The severed rail link between Picton and Christchurch also meant there was a critical gap in the KiwiRail network. The Main North Line had been one of the last pieces to be put in place in the national rail network and it enabled freight to travel by train and ferry the length of New Zealand.
Before the earthquake, we were moving one million tonnes of freight a year on it and carrying passengers on the scenic Coastal Pacific Great Journey of New Zealand.
The loss of that link meant all that freight had to move on to the fragile post-quake road network road, and we rejigged our freight hub in Blenheim to make that shift as easy as possible.
It made it imperative to get the line open, even in a limited way, as quickly as was safely possible. That meant using temporary bridges in a fast but ugly approach.
The Main North Line is ceremoniously welded together from the north and south at Ohau Point (north of Kaikoura) in August 2017.
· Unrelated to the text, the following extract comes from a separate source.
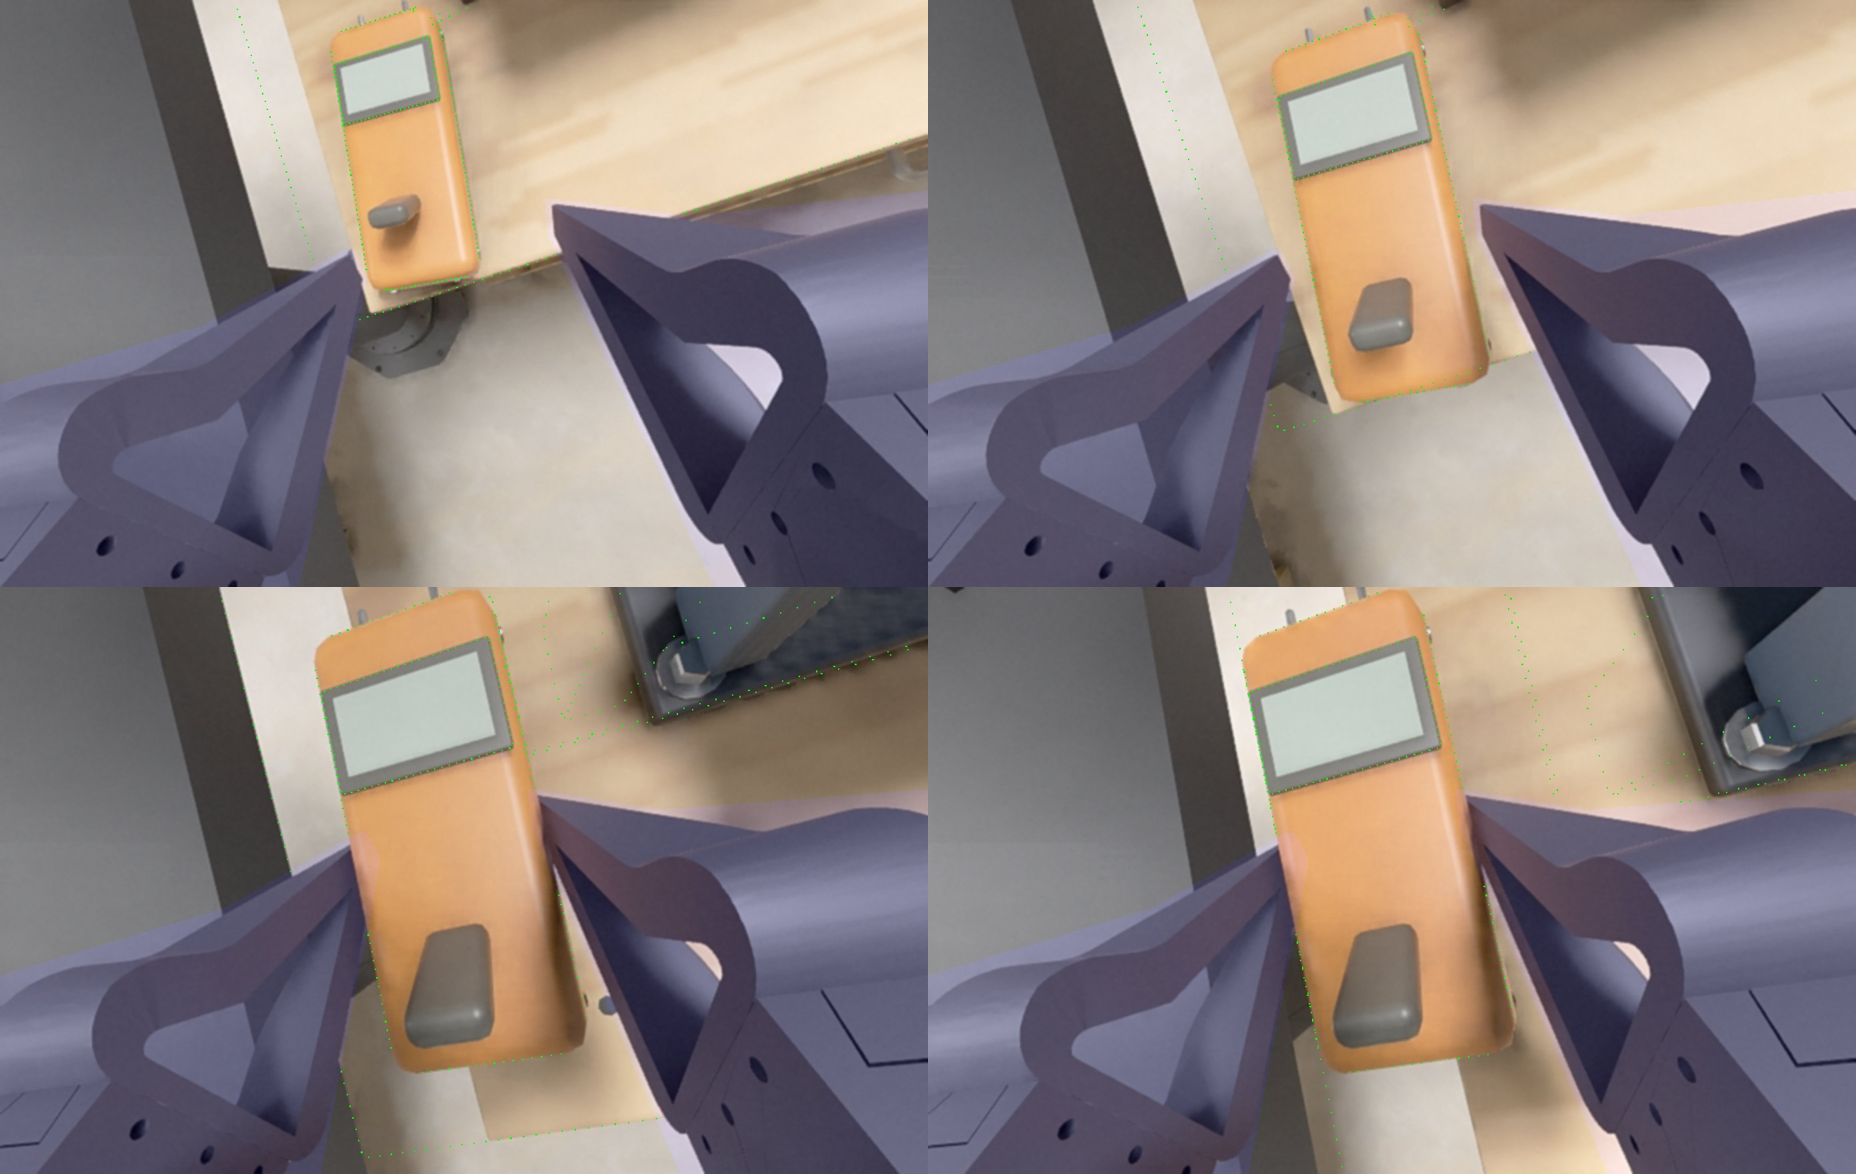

Rebuilding the line was one of the biggest rail rebuild projects since World War II and the more than 1700 workers who tackled it showed enormous grit and dedication.
This massive disaster reconstruction effort was more than just a rail and road opening - families and friends were reconnected, businesses welcomed tourists back, freight could move easily to and across the South Island.
This video was released on the day freight returned to the Main North Line.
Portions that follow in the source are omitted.